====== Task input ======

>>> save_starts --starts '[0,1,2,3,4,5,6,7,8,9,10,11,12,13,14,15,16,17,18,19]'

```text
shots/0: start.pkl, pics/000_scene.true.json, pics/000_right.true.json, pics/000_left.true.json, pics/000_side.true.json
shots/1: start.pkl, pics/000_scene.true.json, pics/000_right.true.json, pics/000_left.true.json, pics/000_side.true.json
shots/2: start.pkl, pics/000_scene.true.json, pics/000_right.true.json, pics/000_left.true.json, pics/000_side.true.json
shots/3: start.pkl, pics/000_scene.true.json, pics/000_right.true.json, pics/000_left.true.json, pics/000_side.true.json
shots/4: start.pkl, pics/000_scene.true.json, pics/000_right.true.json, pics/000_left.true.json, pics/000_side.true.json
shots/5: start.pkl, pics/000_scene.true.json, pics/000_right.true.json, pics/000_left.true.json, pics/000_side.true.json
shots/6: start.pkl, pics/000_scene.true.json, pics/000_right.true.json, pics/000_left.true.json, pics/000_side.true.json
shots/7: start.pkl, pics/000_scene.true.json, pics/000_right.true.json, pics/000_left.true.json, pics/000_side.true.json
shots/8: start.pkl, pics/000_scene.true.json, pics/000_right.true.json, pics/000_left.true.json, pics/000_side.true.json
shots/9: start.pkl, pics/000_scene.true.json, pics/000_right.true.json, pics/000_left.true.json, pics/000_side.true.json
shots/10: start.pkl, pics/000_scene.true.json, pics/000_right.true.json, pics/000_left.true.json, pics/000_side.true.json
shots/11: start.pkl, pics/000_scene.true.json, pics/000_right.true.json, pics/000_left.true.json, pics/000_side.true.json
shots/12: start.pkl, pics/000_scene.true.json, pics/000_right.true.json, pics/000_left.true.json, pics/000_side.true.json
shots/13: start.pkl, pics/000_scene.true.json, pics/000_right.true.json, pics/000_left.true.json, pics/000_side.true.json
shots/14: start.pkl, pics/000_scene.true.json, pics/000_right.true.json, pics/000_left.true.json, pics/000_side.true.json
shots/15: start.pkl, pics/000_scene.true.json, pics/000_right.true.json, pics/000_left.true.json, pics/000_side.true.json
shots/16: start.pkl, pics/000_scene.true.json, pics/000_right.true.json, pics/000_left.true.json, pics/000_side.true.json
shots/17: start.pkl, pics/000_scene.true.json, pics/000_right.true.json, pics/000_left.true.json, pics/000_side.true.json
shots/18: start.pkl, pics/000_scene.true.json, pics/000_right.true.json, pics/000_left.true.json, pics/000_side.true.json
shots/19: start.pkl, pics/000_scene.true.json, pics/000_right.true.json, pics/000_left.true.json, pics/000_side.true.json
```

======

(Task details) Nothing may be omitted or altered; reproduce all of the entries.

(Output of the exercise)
>>> save_starts --starts '[0,1,2,3,4,5,6,7,8,9,10,11,12,13,14,15,16,17,18,19]'

```text
shots/0: start.pkl, pics/000_scene.true.json, pics/000_right.true.json, pics/000_left.true.json, pics/000_side.true.json
shots/1: start.pkl, pics/000_scene.true.json, pics/000_right.true.json, pics/000_left.true.json, pics/000_side.true.json
shots/2: start.pkl, pics/000_scene.true.json, pics/000_right.true.json, pics/000_left.true.json, pics/000_side.true.json
shots/3: start.pkl, pics/000_scene.true.json, pics/000_right.true.json, pics/000_left.true.json, pics/000_side.true.json
shots/4: start.pkl, pics/000_scene.true.json, pics/000_right.true.json, pics/000_left.true.json, pics/000_side.true.json
shots/5: start.pkl, pics/000_scene.true.json, pics/000_right.true.json, pics/000_left.true.json, pics/000_side.true.json
shots/6: start.pkl, pics/000_scene.true.json, pics/000_right.true.json, pics/000_left.true.json, pics/000_side.true.json
shots/7: start.pkl, pics/000_scene.true.json, pics/000_right.true.json, pics/000_left.true.json, pics/000_side.true.json
shots/8: start.pkl, pics/000_scene.true.json, pics/000_right.true.json, pics/000_left.true.json, pics/000_side.true.json
shots/9: start.pkl, pics/000_scene.true.json, pics/000_right.true.json, pics/000_left.true.json, pics/000_side.true.json
shots/10: start.pkl, pics/000_scene.true.json, pics/000_right.true.json, pics/000_left.true.json, pics/000_side.true.json
shots/11: start.pkl, pics/000_scene.true.json, pics/000_right.true.json, pics/000_left.true.json, pics/000_side.true.json
shots/12: start.pkl, pics/000_scene.true.json, pics/000_right.true.json, pics/000_left.true.json, pics/000_side.true.json
shots/13: start.pkl, pics/000_scene.true.json, pics/000_right.true.json, pics/000_left.true.json, pics/000_side.true.json
shots/14: start.pkl, pics/000_scene.true.json, pics/000_right.true.json, pics/000_left.true.json, pics/000_side.true.json
shots/15: start.pkl, pics/000_scene.true.json, pics/000_right.true.json, pics/000_left.true.json, pics/000_side.true.json
shots/16: start.pkl, pics/000_scene.true.json, pics/000_right.true.json, pics/000_left.true.json, pics/000_side.true.json
shots/17: start.pkl, pics/000_scene.true.json, pics/000_right.true.json, pics/000_left.true.json, pics/000_side.true.json
shots/18: start.pkl, pics/000_scene.true.json, pics/000_right.true.json, pics/000_left.true.json, pics/000_side.true.json
shots/19: start.pkl, pics/000_scene.true.json, pics/000_right.true.json, pics/000_left.true.json, pics/000_side.true.json
```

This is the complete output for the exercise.